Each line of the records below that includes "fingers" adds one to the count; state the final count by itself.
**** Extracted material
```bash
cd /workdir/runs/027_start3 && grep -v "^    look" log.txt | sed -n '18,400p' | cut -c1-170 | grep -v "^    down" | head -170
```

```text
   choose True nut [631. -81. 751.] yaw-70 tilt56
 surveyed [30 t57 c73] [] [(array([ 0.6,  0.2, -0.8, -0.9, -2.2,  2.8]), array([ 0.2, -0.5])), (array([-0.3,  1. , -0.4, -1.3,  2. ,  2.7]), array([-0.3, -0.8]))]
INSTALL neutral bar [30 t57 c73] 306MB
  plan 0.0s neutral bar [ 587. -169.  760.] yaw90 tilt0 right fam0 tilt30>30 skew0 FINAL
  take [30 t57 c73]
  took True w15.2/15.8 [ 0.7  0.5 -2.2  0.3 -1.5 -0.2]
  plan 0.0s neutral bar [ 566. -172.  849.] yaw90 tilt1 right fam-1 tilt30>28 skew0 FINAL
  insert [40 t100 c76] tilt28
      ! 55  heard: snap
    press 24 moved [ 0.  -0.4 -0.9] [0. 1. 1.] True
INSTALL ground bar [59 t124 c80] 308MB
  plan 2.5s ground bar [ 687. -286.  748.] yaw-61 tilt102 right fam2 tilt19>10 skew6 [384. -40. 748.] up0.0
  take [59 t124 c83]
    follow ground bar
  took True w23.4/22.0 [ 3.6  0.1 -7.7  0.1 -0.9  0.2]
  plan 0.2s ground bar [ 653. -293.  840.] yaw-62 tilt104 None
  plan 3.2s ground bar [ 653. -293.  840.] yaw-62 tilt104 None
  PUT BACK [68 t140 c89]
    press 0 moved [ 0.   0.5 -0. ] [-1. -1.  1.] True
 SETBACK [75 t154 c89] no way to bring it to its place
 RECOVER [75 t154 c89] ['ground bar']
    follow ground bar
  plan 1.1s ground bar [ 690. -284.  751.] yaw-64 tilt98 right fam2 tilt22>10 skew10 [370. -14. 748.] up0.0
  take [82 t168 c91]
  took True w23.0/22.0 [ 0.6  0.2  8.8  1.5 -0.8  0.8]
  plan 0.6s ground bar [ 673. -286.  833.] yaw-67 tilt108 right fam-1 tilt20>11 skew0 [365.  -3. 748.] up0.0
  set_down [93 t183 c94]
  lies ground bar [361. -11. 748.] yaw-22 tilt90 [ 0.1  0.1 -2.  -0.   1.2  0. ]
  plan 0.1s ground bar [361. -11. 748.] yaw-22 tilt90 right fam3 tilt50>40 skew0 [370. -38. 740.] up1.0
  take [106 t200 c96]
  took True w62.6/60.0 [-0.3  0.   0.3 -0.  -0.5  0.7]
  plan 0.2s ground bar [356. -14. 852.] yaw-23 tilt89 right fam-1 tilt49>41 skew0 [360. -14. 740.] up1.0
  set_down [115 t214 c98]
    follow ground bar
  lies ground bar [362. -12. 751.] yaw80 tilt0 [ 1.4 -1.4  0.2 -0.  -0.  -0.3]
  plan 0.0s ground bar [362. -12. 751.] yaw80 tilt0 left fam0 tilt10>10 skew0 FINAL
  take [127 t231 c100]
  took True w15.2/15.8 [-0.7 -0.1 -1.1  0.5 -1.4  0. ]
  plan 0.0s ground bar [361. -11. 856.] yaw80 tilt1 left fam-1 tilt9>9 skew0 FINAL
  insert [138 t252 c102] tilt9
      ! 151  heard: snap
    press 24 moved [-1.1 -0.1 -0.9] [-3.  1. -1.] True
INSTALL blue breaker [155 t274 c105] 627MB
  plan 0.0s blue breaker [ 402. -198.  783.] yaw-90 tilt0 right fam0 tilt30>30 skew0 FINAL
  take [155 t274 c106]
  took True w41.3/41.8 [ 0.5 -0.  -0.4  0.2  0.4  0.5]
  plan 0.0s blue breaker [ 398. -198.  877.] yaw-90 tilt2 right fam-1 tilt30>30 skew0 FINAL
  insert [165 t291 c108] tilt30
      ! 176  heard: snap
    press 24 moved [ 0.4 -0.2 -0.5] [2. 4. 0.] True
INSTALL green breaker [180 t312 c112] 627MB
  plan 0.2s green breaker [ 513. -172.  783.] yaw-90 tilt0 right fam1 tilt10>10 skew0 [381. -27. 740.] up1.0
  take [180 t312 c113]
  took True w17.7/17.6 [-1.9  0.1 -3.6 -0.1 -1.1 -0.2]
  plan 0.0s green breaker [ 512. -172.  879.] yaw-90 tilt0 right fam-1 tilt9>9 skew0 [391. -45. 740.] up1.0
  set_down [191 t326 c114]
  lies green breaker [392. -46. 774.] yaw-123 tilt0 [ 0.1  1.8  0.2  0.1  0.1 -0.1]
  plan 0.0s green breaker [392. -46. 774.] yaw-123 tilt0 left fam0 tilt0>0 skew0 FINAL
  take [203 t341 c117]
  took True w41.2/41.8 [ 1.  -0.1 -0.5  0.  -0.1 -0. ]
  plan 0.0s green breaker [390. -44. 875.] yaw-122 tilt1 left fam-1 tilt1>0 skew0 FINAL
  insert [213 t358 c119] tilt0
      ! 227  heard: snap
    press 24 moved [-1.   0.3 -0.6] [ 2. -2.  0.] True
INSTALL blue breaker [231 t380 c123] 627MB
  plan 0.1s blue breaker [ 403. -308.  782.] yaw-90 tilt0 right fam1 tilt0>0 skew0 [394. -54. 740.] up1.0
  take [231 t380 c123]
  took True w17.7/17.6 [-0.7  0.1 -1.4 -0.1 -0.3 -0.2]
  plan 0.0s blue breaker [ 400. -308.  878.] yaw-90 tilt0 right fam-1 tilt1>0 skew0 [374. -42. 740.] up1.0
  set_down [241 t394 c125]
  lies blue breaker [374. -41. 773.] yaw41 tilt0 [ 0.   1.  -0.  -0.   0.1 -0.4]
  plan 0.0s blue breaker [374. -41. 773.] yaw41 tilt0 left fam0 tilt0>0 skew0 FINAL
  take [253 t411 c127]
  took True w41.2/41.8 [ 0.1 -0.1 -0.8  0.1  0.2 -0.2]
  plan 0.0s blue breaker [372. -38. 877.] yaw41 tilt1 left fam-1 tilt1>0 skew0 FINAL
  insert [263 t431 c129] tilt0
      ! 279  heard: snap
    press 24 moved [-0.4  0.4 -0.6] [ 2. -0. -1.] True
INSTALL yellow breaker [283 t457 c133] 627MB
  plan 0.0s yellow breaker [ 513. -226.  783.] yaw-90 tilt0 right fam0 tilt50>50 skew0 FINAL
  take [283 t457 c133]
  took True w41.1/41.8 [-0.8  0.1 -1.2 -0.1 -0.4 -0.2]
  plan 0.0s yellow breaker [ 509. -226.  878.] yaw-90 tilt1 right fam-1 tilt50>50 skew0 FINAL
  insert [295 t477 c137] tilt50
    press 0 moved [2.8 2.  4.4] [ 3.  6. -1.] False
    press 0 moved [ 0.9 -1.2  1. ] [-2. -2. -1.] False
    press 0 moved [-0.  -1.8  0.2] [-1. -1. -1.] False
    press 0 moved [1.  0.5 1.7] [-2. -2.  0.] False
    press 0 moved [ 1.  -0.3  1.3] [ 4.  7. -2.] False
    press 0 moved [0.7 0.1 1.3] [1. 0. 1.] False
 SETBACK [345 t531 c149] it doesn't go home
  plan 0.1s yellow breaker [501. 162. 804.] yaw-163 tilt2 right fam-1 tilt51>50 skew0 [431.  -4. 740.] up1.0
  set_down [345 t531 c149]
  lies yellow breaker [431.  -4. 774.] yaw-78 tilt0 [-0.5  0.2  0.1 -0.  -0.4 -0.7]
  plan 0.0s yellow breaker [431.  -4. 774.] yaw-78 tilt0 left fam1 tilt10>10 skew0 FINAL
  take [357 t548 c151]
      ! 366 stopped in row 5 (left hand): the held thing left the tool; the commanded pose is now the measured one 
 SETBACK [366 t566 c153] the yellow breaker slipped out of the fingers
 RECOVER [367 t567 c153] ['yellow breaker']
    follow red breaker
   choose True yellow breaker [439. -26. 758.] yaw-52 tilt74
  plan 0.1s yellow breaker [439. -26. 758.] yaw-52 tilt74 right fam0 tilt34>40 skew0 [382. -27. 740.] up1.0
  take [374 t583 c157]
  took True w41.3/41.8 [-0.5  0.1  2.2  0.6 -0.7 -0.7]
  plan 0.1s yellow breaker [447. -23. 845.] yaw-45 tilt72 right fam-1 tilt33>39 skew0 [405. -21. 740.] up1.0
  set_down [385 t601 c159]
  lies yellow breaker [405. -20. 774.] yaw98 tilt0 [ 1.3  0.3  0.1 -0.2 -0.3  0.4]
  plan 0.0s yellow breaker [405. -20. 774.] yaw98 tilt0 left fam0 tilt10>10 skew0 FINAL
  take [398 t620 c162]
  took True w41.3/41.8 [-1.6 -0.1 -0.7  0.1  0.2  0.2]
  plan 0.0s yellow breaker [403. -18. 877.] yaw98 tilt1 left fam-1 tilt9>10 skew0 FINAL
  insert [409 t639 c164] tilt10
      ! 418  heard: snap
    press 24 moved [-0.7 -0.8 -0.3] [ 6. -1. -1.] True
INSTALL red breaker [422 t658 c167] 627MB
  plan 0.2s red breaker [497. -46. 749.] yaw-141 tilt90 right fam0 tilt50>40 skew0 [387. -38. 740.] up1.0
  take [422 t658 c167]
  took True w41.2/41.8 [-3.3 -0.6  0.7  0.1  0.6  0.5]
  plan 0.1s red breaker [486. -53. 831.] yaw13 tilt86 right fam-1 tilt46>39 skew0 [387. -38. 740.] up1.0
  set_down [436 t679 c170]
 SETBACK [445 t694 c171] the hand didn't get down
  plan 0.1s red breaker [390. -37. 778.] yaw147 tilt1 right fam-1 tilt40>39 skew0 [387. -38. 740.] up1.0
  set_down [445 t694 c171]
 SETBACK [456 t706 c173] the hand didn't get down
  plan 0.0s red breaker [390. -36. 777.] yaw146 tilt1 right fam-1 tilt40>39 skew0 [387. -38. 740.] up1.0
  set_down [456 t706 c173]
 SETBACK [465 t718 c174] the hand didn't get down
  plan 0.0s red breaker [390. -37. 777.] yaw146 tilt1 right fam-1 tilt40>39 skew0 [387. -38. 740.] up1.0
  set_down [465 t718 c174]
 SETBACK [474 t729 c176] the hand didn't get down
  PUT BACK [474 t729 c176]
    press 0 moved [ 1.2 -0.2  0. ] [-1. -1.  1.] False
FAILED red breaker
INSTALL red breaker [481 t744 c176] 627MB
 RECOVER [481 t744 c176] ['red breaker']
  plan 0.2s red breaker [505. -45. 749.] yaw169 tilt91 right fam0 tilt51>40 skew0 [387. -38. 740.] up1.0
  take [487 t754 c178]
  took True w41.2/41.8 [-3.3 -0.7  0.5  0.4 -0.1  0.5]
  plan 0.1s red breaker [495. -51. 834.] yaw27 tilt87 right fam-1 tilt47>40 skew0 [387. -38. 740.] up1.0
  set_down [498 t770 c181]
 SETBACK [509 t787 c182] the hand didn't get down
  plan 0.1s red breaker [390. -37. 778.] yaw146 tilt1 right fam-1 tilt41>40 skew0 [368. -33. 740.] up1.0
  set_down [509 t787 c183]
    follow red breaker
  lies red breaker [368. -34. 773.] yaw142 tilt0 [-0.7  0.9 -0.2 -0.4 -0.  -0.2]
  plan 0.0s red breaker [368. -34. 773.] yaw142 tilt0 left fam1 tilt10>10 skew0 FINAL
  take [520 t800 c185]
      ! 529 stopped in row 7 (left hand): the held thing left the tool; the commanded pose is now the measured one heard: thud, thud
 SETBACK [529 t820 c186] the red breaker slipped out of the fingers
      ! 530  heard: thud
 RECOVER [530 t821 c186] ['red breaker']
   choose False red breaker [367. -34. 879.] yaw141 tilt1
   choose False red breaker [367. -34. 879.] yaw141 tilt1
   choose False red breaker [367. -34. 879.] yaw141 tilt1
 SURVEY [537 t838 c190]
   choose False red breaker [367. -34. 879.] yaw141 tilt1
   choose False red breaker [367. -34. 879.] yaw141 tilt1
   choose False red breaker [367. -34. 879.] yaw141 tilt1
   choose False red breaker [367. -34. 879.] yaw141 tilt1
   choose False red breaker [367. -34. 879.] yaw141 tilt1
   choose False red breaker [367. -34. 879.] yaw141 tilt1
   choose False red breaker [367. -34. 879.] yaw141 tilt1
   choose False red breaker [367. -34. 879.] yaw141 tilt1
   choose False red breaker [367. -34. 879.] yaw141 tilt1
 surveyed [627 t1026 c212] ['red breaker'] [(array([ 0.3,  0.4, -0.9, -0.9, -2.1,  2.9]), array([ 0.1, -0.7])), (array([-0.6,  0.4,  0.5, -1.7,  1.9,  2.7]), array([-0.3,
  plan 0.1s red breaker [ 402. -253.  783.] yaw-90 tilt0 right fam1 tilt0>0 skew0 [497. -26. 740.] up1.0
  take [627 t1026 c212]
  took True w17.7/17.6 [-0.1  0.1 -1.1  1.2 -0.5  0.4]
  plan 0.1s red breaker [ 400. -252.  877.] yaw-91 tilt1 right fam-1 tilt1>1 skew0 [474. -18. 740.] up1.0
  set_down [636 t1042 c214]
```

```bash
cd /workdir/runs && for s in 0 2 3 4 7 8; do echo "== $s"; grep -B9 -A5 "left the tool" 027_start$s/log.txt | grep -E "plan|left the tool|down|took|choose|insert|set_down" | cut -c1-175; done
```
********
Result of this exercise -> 2